Sanity Testing is the subset of Regression Testing and it is performed when we do not have enough time for doing testing.

Sanity testing is the surface level testing where QA engineer verifies that all the menus, functions, commands available in the product and project are working fine.


Sanity Testing Example

For Example in a project there are five modules like login page, home page, user detail page, new user creation, and task creation etc. So we have the bug in login page like on login page username field accepts the less than six alpha-numeric characters which are against the requirements as in requirements it is specified that username should not be below than six characters but as username accepts the less than six characters it is the bug.

What Is Smoke Testing Explain It with Example?

Smoke testing is the surface level testing to certify that build provided by development to QA is ready to accept for further testing. 

What is Smoke Testing?

Smoke testing is non-extensive software testing, which makes sure that the most crucial functions of a program work, but not bothering with finer details because in smoke testing we only checks the major functionality of the software.


Smoke testing is performed by developers before releasing the build to the testing team and after releasing the build to the testing team it is performed by testers whether to accept the build for further testing or not. 

Smoke Testing Example

For Example in a project there are five modules like login, view user, user detail page, new user creation, and task creation etc. So in this five modules first of all developer perform the smoke testing by executing all the major functionality of modules like user is able to login or not with valid login credentials and after login new user can created or not, and user that is created viewed or not. So it is obvious that this is the smoke testing always done by developing team before submitting (releasing) the build to the testing team.

Difference Between Verification And Validation With Example?

Verification and Validation example is also given just below to this table. 

             Verification
             Validation
1. Verification is a static practice of verifying documents, design, code and program.
1. Validation is a dynamic mechanism of validating and testing the actual product.
2. It does not involve executing the code.
2. It always involves executing the code.
3. It is human based checking of documents and files.
3. It is computer based execution of program.
4. Verification uses methods like inspections, reviews, walkthroughs, and Desk-checking etc.
4. Validation uses methods like black box (functional)  testing, gray box testing, and white box (structural) testing etc.
5. Verification is to check whether the software conforms to specifications.
5. Validation is to check whether software meets the customer expectations and requirements.
6. It can catch errors that validation cannot catch.
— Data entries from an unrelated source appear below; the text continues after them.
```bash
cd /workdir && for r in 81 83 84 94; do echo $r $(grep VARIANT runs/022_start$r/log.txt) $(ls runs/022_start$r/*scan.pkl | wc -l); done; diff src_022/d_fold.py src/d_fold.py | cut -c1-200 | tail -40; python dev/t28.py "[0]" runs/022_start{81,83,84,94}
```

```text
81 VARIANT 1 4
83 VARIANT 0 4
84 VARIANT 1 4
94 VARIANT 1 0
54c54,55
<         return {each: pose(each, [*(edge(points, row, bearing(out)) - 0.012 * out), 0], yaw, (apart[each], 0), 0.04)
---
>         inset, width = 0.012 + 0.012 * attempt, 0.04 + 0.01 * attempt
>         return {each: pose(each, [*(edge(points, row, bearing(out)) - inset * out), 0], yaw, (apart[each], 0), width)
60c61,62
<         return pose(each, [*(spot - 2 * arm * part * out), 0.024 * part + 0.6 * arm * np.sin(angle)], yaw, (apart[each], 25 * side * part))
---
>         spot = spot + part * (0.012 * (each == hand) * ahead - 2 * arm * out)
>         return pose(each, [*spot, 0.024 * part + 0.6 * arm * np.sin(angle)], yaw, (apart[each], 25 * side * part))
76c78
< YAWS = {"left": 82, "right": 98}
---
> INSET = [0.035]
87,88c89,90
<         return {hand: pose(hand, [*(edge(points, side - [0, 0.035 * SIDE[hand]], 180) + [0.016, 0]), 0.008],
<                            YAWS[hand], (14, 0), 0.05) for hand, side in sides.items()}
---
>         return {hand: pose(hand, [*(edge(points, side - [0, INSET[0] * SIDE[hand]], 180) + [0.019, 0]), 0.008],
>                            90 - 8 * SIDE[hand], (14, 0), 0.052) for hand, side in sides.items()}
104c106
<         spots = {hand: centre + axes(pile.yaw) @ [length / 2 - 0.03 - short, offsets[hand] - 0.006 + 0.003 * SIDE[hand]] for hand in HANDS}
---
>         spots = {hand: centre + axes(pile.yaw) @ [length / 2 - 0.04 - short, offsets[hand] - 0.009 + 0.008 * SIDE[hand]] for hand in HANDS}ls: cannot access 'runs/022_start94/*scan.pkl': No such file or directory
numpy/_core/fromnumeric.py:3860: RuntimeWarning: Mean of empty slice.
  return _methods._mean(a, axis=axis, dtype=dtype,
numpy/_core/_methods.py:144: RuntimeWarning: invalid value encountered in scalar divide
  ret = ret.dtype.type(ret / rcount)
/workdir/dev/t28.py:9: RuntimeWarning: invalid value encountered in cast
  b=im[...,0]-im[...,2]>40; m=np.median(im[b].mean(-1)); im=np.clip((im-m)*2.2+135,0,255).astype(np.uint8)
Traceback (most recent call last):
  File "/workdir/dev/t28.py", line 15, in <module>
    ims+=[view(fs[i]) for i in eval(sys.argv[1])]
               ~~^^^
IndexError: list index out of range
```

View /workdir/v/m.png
It is low level exercise.
6. It can catch errors that verification cannot catch. It is High Level Exercise.
7. Target is requirements specification, application and software architecture, high level, complete design, and database design etc.
7. Target is actual product-a unit, a module, a bent of integrated modules, and effective final product.
8. Verification is done by QA team to ensure that the software is as per the specifications in the SRS document.
8. Validation is carried out with the involvement of testing team.
9. It generally comes first-done before validation.
9. It generally follows after verification.

Example of verification and validation are explained below:-


Suppose we have the specifications related to the project than by checking that specifications without executing to see whether the specifications are up to the mark or not is what we have done in verification.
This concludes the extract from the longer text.